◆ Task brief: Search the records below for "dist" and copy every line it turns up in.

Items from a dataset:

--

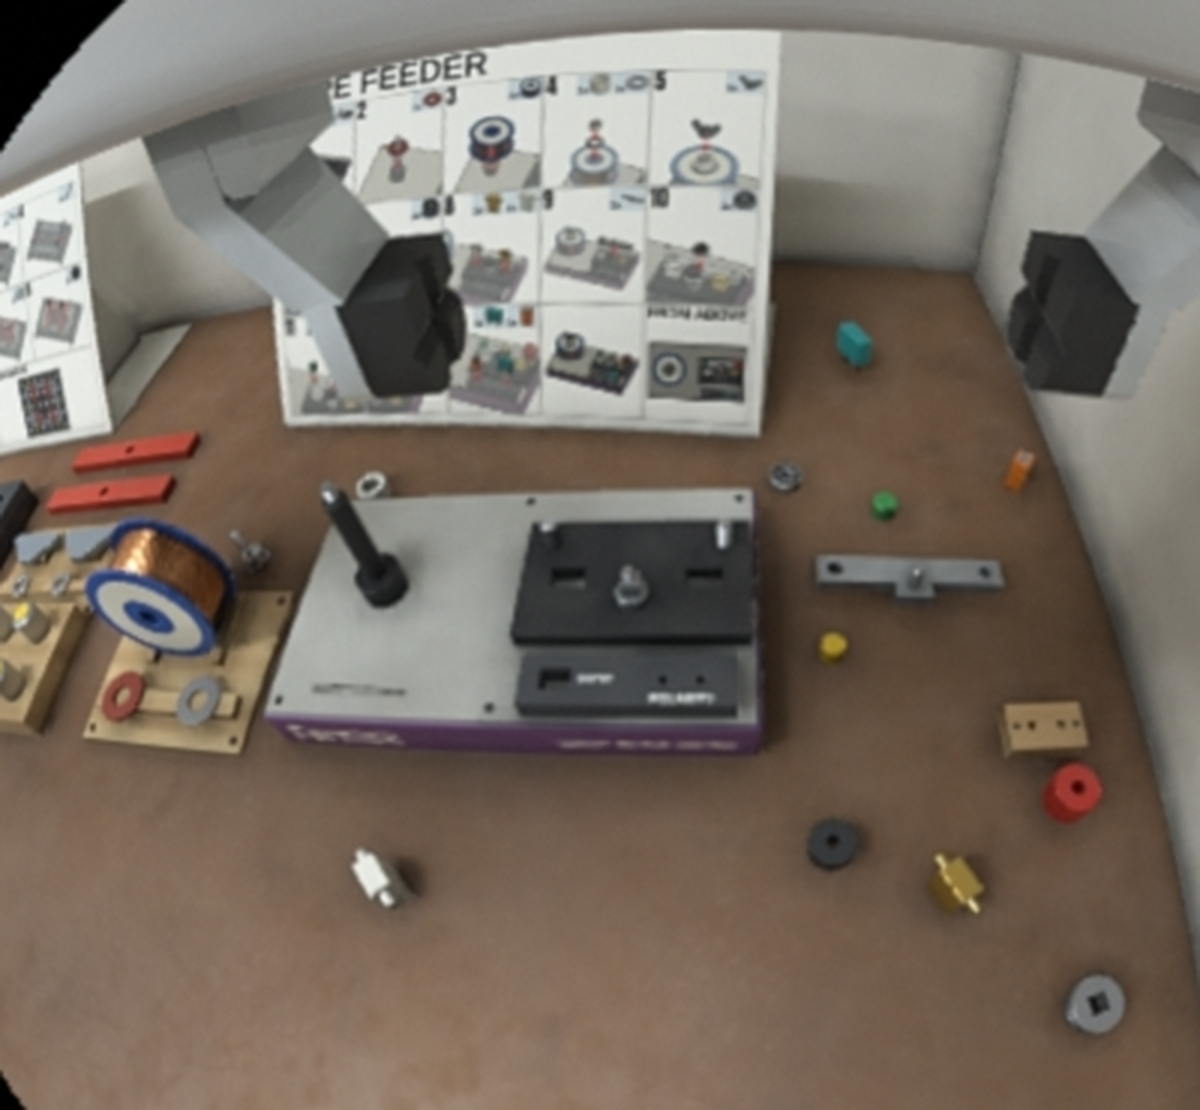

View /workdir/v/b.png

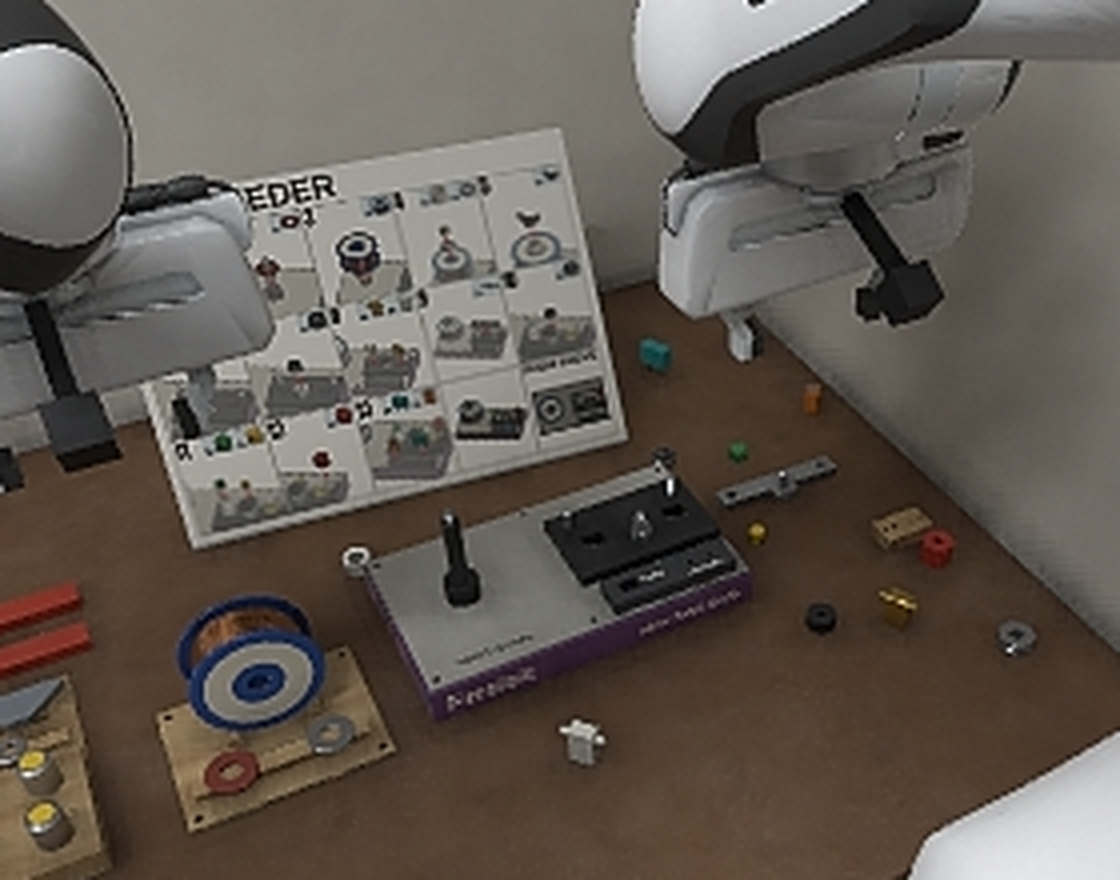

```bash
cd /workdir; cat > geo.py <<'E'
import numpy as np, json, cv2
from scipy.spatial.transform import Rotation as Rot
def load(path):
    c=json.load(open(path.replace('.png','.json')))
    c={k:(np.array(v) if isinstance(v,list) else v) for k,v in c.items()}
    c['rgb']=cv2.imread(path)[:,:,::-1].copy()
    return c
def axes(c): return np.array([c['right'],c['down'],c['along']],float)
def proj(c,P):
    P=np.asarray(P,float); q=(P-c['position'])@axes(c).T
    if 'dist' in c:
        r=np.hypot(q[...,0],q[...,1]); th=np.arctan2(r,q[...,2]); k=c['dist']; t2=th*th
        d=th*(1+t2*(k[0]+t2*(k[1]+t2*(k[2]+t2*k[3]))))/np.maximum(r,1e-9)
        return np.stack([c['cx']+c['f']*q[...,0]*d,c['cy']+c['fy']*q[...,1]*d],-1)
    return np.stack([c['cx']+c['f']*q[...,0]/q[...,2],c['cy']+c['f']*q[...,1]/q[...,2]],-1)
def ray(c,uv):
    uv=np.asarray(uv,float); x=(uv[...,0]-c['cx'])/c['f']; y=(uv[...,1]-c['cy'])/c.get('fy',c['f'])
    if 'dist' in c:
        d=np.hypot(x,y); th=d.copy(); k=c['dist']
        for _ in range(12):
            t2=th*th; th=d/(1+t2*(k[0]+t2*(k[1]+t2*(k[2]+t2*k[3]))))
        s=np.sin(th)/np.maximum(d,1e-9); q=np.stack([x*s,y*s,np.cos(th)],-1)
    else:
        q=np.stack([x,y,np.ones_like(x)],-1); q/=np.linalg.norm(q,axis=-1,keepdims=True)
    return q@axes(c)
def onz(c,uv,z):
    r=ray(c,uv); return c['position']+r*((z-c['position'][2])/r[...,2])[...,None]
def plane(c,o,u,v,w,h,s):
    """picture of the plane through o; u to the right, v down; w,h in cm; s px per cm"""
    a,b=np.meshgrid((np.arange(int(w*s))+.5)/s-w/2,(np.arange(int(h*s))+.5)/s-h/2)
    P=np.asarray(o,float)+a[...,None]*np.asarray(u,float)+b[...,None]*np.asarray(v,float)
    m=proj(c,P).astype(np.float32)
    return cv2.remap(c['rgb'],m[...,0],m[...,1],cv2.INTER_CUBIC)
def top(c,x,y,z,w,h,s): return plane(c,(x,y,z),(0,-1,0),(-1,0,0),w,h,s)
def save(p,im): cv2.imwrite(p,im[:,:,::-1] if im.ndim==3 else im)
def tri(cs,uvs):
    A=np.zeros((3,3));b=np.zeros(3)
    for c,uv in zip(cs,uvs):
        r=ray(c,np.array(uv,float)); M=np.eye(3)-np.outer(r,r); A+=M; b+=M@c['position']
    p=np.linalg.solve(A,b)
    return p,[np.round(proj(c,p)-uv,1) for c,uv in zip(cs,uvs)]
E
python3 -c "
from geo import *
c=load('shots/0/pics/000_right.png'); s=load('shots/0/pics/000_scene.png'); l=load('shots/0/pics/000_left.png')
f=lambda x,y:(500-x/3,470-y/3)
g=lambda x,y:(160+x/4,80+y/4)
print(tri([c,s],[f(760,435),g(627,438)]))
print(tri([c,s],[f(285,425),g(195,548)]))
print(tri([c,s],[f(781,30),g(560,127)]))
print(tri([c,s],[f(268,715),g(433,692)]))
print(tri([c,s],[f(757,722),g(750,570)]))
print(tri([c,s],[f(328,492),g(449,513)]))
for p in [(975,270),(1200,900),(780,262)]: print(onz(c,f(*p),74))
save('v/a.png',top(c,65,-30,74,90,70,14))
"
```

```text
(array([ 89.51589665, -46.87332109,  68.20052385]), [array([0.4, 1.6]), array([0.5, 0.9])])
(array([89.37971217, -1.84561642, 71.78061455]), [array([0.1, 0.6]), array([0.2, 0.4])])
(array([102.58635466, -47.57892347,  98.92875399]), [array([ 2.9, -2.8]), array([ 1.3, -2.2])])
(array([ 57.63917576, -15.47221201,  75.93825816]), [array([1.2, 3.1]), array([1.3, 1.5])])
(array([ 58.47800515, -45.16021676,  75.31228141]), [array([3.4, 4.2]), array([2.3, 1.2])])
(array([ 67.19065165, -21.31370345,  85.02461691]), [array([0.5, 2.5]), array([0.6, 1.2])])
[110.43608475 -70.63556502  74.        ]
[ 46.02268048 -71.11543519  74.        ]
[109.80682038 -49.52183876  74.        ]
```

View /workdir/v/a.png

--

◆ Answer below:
    if 'dist' in c:
        r=np.hypot(q[...,0],q[...,1]); th=np.arctan2(r,q[...,2]); k=c['dist']; t2=th*th
    if 'dist' in c:
        d=np.hypot(x,y); th=d.copy(); k=c['dist']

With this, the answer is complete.